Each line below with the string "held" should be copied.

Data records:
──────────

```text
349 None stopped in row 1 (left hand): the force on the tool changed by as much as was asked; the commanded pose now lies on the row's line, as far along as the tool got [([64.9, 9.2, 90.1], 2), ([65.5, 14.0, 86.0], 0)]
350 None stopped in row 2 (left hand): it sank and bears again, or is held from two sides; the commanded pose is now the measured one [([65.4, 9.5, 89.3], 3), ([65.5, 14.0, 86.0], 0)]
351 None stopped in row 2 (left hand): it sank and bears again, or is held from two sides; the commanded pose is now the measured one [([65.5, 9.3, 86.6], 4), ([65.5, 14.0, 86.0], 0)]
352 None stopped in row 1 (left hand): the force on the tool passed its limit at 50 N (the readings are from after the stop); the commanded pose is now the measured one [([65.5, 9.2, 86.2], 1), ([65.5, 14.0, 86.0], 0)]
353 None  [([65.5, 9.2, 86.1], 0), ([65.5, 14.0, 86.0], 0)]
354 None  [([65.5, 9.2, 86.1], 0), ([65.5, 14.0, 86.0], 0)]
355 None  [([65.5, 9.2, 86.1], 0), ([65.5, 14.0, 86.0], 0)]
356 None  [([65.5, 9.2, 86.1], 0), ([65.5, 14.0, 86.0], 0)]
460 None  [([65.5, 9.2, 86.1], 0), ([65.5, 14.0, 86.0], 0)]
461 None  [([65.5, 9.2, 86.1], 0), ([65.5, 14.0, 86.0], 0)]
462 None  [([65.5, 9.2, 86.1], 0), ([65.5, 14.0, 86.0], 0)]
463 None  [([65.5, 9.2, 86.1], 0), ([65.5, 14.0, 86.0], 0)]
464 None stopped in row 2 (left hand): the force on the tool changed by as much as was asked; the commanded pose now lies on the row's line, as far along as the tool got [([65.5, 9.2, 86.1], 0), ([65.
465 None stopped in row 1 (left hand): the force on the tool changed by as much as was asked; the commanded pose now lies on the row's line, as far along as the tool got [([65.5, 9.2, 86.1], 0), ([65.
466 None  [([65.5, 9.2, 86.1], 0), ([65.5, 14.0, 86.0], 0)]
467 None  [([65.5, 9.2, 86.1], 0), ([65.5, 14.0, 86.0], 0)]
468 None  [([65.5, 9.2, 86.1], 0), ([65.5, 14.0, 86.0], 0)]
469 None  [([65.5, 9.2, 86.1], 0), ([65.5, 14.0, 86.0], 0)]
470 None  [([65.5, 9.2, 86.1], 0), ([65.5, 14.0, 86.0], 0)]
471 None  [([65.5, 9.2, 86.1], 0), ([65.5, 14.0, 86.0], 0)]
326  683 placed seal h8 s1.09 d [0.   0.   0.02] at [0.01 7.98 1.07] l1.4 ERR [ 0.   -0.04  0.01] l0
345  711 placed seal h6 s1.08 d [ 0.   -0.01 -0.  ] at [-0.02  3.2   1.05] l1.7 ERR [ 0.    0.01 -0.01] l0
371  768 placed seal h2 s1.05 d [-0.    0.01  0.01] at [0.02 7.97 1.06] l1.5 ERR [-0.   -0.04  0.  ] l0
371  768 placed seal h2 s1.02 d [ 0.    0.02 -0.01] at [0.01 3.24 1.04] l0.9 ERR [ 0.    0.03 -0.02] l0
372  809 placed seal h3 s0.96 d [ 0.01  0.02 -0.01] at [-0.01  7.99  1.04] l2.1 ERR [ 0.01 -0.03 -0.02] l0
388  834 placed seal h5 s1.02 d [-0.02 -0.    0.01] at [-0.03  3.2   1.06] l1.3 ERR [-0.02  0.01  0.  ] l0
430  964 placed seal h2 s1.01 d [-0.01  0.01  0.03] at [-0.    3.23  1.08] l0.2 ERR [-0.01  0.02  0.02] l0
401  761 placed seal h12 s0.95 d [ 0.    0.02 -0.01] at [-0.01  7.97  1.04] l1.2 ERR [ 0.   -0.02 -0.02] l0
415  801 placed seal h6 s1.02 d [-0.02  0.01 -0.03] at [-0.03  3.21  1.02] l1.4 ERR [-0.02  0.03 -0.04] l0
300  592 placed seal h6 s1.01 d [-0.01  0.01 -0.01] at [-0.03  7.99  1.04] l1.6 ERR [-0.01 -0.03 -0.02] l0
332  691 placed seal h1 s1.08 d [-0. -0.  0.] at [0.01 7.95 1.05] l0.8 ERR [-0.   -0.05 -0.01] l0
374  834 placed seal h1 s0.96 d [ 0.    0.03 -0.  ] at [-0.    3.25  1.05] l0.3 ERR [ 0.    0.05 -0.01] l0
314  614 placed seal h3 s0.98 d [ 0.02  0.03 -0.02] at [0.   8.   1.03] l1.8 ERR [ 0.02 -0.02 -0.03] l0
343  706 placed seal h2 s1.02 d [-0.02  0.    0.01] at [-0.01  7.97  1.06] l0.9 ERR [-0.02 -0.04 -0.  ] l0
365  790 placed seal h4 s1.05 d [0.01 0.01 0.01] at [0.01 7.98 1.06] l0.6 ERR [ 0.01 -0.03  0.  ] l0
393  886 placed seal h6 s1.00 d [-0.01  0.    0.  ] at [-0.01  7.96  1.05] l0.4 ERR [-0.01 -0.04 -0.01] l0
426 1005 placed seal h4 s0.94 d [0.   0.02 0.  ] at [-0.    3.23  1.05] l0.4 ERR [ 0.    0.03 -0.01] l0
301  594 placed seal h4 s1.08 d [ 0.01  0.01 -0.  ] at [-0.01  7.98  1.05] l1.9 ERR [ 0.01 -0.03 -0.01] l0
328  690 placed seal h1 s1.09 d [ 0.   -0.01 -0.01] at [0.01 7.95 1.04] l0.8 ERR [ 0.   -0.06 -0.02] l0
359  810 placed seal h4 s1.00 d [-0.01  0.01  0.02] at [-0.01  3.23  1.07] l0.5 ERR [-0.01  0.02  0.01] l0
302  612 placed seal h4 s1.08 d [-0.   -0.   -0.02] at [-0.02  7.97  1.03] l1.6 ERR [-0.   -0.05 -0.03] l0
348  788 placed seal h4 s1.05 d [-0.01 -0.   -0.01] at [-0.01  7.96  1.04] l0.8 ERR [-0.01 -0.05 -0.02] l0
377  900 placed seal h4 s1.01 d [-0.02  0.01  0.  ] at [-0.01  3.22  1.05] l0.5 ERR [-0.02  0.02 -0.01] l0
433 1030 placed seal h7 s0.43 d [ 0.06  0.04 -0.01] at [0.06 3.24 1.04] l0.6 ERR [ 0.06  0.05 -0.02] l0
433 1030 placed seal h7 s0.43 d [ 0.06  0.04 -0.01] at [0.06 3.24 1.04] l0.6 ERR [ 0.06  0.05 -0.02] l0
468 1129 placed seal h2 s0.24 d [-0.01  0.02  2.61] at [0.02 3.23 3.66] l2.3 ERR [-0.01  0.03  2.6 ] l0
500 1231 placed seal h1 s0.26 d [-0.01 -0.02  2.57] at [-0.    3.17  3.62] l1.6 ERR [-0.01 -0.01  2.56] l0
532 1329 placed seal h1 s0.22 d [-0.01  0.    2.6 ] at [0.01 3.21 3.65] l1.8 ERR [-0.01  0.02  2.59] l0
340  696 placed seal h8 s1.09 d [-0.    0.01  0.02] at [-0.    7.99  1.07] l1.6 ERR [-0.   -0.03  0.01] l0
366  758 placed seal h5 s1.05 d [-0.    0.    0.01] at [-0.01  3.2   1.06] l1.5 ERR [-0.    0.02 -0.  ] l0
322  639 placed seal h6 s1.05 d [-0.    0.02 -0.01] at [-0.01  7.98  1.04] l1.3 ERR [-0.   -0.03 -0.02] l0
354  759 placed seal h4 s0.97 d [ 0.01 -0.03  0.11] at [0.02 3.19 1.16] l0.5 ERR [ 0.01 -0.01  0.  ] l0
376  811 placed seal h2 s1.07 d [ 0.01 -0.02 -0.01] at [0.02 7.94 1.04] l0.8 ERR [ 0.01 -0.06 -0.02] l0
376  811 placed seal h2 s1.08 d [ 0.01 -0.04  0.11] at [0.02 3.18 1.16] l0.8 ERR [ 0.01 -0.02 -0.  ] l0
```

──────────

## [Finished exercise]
350 None stopped in row 2 (left hand): it sank and bears again, or is held from two sides; the commanded pose is now the measured one [([65.4, 9.5, 89.3], 3), ([65.5, 14.0, 86.0], 0)]
351 None stopped in row 2 (left hand): it sank and bears again, or is held from two sides; the commanded pose is now the measured one [([65.5, 9.3, 86.6], 4), ([65.5, 14.0, 86.0], 0)]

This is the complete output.